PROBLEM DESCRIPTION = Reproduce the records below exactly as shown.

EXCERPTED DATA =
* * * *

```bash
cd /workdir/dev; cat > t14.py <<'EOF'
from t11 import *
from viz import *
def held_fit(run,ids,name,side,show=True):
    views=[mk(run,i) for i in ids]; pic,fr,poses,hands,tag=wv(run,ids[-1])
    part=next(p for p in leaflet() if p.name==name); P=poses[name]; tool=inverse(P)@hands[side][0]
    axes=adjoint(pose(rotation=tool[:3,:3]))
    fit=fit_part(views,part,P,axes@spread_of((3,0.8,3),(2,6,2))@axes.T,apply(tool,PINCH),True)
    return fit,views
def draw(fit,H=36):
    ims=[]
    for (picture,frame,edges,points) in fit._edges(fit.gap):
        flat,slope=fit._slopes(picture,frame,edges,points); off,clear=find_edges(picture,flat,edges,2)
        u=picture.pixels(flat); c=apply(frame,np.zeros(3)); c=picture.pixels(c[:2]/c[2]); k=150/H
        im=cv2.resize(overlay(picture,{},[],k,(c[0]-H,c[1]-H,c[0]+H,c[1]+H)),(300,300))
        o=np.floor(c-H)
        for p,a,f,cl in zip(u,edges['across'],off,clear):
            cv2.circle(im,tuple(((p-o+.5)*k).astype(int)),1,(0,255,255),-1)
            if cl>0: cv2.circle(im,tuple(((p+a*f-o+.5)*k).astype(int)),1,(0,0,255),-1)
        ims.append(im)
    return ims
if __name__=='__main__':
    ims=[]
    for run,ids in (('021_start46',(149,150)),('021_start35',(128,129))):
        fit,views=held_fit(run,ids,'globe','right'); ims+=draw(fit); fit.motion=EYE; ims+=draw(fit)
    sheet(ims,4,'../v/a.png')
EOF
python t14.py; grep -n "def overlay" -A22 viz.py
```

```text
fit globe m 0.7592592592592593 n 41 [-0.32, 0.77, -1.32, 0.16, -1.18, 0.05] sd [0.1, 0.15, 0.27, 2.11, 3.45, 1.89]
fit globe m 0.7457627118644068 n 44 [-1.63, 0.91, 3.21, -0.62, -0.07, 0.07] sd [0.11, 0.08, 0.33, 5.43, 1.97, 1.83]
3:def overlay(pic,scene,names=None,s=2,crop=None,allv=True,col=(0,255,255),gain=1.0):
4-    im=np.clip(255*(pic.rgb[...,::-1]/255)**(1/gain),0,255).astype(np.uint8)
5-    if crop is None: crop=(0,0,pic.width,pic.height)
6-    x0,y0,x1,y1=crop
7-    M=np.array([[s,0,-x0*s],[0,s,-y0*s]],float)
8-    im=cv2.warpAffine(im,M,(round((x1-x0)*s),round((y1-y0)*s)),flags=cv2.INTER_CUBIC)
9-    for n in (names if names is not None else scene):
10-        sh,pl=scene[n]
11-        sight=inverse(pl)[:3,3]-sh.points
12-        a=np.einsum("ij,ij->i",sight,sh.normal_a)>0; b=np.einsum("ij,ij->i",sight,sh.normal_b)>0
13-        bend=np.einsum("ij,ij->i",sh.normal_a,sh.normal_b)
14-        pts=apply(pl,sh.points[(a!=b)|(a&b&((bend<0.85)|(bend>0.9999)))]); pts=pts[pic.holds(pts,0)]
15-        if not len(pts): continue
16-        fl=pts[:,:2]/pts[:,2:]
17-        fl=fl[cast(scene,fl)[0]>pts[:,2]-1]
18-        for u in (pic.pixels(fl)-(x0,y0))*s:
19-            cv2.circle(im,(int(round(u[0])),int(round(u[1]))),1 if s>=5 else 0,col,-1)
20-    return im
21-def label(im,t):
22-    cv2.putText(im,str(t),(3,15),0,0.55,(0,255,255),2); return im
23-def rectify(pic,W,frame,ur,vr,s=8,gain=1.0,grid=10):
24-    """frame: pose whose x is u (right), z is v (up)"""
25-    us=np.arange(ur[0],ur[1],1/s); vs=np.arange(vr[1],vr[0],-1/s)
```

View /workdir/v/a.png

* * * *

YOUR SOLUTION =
```bash
cd /workdir/dev; cat > t14.py <<'EOF'
from t11 import *
from viz import *
def held_fit(run,ids,name,side,show=True):
    views=[mk(run,i) for i in ids]; pic,fr,poses,hands,tag=wv(run,ids[-1])
    part=next(p for p in leaflet() if p.name==name); P=poses[name]; tool=inverse(P)@hands[side][0]
    axes=adjoint(pose(rotation=tool[:3,:3]))
    fit=fit_part(views,part,P,axes@spread_of((3,0.8,3),(2,6,2))@axes.T,apply(tool,PINCH),True)
    return fit,views
def draw(fit,H=36):
    ims=[]
    for (picture,frame,edges,points) in fit._edges(fit.gap):
        flat,slope=fit._slopes(picture,frame,edges,points); off,clear=find_edges(picture,flat,edges,2)
        u=picture.pixels(flat); c=apply(frame,np.zeros(3)); c=picture.pixels(c[:2]/c[2]); k=150/H
        im=cv2.resize(overlay(picture,{},[],k,(c[0]-H,c[1]-H,c[0]+H,c[1]+H)),(300,300))
        o=np.floor(c-H)
        for p,a,f,cl in zip(u,edges['across'],off,clear):
            cv2.circle(im,tuple(((p-o+.5)*k).astype(int)),1,(0,255,255),-1)
            if cl>0: cv2.circle(im,tuple(((p+a*f-o+.5)*k).astype(int)),1,(0,0,255),-1)
        ims.append(im)
    return ims
if __name__=='__main__':
    ims=[]
    for run,ids in (('021_start46',(149,150)),('021_start35',(128,129))):
        fit,views=held_fit(run,ids,'globe','right'); ims+=draw(fit); fit.motion=EYE; ims+=draw(fit)
    sheet(ims,4,'../v/a.png')
EOF
python t14.py; grep -n "def overlay" -A22 viz.py
```

```text
fit globe m 0.7592592592592593 n 41 [-0.32, 0.77, -1.32, 0.16, -1.18, 0.05] sd [0.1, 0.15, 0.27, 2.11, 3.45, 1.89]
fit globe m 0.7457627118644068 n 44 [-1.63, 0.91, 3.21, -0.62, -0.07, 0.07] sd [0.11, 0.08, 0.33, 5.43, 1.97, 1.83]
3:def overlay(pic,scene,names=None,s=2,crop=None,allv=True,col=(0,255,255),gain=1.0):
4-    im=np.clip(255*(pic.rgb[...,::-1]/255)**(1/gain),0,255).astype(np.uint8)
5-    if crop is None: crop=(0,0,pic.width,pic.height)
6-    x0,y0,x1,y1=crop
7-    M=np.array([[s,0,-x0*s],[0,s,-y0*s]],float)
8-    im=cv2.warpAffine(im,M,(round((x1-x0)*s),round((y1-y0)*s)),flags=cv2.INTER_CUBIC)
9-    for n in (names if names is not None else scene):
10-        sh,pl=scene[n]
11-        sight=inverse(pl)[:3,3]-sh.points
12-        a=np.einsum("ij,ij->i",sight,sh.normal_a)>0; b=np.einsum("ij,ij->i",sight,sh.normal_b)>0
13-        bend=np.einsum("ij,ij->i",sh.normal_a,sh.normal_b)
14-        pts=apply(pl,sh.points[(a!=b)|(a&b&((bend<0.85)|(bend>0.9999)))]); pts=pts[pic.holds(pts,0)]
15-        if not len(pts): continue
16-        fl=pts[:,:2]/pts[:,2:]
17-        fl=fl[cast(scene,fl)[0]>pts[:,2]-1]
18-        for u in (pic.pixels(fl)-(x0,y0))*s:
19-            cv2.circle(im,(int(round(u[0])),int(round(u[1]))),1 if s>=5 else 0,col,-1)
20-    return im
21-def label(im,t):
22-    cv2.putText(im,str(t),(3,15),0,0.55,(0,255,255),2); return im
23-def rectify(pic,W,frame,ur,vr,s=8,gain=1.0,grid=10):
24-    """frame: pose whose x is u (right), z is v (up)"""
25-    us=np.arange(ur[0],ur[1],1/s); vs=np.arange(vr[1],vr[0],-1/s)
```

View /workdir/v/a.png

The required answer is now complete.